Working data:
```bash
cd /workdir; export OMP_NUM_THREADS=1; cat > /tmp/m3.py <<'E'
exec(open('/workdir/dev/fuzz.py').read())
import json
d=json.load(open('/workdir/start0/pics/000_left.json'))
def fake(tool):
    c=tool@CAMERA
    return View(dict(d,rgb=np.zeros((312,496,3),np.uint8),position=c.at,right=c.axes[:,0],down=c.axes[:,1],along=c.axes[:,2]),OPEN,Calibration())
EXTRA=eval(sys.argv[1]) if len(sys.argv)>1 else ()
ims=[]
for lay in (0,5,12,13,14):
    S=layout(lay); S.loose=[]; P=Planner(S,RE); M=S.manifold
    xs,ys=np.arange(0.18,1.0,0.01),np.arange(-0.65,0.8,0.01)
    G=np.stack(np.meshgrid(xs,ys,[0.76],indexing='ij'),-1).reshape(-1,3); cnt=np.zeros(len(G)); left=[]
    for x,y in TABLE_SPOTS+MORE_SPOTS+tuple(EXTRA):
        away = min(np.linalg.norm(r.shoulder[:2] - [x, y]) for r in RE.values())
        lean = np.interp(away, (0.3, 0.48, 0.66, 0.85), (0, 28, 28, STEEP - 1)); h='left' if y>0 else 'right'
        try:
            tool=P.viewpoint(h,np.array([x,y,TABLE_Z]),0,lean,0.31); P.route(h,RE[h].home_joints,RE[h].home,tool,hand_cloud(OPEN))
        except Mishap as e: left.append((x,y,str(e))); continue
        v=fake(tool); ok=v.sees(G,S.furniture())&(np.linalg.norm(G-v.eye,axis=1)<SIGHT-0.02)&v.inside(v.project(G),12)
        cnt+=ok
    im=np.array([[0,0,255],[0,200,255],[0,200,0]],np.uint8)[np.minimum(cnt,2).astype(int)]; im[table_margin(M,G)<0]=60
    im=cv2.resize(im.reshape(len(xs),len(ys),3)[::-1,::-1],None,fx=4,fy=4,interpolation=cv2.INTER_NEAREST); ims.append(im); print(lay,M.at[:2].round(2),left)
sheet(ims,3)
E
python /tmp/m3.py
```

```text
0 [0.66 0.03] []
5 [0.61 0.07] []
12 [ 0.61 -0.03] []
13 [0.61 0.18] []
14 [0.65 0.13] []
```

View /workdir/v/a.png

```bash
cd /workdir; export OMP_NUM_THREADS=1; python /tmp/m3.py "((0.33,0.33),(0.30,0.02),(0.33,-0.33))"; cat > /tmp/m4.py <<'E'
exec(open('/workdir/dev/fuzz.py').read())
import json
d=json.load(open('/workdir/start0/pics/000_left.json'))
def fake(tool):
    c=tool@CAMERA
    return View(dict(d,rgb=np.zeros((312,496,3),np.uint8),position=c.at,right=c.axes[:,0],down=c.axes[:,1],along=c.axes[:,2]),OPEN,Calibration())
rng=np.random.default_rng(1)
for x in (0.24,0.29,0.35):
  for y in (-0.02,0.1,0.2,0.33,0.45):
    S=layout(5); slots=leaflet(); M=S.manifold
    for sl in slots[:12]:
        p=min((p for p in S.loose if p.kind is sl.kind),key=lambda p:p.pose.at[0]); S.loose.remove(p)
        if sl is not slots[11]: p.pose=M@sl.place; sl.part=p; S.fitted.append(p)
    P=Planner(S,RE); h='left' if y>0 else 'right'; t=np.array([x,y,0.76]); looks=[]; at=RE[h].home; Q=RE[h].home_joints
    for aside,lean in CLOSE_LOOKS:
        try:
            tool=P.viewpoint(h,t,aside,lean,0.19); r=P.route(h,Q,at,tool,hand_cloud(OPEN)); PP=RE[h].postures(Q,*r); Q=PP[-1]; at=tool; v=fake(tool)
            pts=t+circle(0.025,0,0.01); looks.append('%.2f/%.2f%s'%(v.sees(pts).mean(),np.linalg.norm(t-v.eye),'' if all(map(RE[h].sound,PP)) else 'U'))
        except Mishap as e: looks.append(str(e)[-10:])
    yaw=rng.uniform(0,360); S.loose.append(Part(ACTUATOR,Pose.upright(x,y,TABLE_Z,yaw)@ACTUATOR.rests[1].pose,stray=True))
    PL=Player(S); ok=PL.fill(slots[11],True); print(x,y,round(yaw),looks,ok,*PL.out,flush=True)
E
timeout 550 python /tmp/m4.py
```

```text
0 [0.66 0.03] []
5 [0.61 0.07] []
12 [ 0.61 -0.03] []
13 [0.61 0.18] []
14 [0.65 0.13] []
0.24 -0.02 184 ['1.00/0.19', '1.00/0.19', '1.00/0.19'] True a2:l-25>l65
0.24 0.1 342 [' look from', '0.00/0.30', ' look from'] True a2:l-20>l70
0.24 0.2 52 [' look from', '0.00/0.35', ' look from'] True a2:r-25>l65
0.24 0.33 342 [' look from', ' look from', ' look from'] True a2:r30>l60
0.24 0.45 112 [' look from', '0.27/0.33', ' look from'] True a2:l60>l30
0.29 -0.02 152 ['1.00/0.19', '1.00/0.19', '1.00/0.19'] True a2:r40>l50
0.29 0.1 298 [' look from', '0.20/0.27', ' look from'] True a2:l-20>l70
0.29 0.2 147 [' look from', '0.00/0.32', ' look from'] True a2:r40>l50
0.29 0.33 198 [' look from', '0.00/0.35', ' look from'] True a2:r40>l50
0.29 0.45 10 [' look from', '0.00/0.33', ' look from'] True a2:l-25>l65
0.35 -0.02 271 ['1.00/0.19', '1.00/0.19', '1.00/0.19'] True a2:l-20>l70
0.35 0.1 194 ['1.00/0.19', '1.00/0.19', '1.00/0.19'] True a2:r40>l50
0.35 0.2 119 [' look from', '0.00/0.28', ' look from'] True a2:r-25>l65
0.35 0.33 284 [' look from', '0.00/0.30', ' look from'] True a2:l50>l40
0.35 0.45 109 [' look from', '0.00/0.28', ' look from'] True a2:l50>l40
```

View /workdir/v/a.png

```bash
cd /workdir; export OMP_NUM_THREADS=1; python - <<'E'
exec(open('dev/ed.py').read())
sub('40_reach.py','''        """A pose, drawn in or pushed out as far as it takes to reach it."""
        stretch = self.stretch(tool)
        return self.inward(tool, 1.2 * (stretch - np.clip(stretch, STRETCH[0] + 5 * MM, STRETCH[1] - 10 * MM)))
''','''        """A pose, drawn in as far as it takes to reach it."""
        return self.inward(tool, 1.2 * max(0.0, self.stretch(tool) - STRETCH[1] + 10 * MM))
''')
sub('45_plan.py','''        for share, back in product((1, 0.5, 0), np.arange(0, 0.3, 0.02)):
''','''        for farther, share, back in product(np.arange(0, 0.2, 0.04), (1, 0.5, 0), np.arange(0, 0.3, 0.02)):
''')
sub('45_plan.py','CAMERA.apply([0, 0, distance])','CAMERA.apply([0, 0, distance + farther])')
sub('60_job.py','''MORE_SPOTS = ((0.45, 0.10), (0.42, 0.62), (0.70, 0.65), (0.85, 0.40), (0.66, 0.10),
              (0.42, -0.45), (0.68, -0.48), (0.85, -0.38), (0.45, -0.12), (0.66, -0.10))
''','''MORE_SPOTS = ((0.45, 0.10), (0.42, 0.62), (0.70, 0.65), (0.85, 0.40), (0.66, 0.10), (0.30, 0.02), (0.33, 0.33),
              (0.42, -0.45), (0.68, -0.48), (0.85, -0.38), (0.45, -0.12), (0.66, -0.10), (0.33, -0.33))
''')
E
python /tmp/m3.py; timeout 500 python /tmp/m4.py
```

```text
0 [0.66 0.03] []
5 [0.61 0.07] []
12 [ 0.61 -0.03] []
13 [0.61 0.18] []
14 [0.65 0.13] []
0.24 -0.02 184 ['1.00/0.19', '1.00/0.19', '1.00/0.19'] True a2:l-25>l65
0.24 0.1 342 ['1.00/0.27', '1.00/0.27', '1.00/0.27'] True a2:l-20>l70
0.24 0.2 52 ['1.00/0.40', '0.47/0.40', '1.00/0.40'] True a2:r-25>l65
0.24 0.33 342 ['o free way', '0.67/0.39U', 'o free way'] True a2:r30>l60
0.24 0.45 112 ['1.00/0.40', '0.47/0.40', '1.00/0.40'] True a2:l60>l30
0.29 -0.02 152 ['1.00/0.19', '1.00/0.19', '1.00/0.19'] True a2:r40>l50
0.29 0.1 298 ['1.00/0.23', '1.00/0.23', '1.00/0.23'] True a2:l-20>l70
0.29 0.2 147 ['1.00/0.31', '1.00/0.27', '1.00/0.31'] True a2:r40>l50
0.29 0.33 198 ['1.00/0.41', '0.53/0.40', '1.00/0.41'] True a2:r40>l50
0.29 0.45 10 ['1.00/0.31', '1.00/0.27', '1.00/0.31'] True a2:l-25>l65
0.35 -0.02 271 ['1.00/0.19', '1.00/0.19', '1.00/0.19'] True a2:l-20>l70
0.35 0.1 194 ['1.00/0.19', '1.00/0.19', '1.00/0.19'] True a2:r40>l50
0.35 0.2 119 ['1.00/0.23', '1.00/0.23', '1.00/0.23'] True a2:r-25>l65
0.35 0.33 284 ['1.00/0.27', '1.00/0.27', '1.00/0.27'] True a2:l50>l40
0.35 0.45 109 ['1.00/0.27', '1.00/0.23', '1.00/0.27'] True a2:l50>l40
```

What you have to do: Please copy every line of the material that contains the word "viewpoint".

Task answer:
            tool=P.viewpoint(h,np.array([x,y,TABLE_Z]),0,lean,0.31); P.route(h,RE[h].home_joints,RE[h].home,tool,hand_cloud(OPEN))
            tool=P.viewpoint(h,t,aside,lean,0.19); r=P.route(h,Q,at,tool,hand_cloud(OPEN)); PP=RE[h].postures(Q,*r); Q=PP[-1]; at=tool; v=fake(tool)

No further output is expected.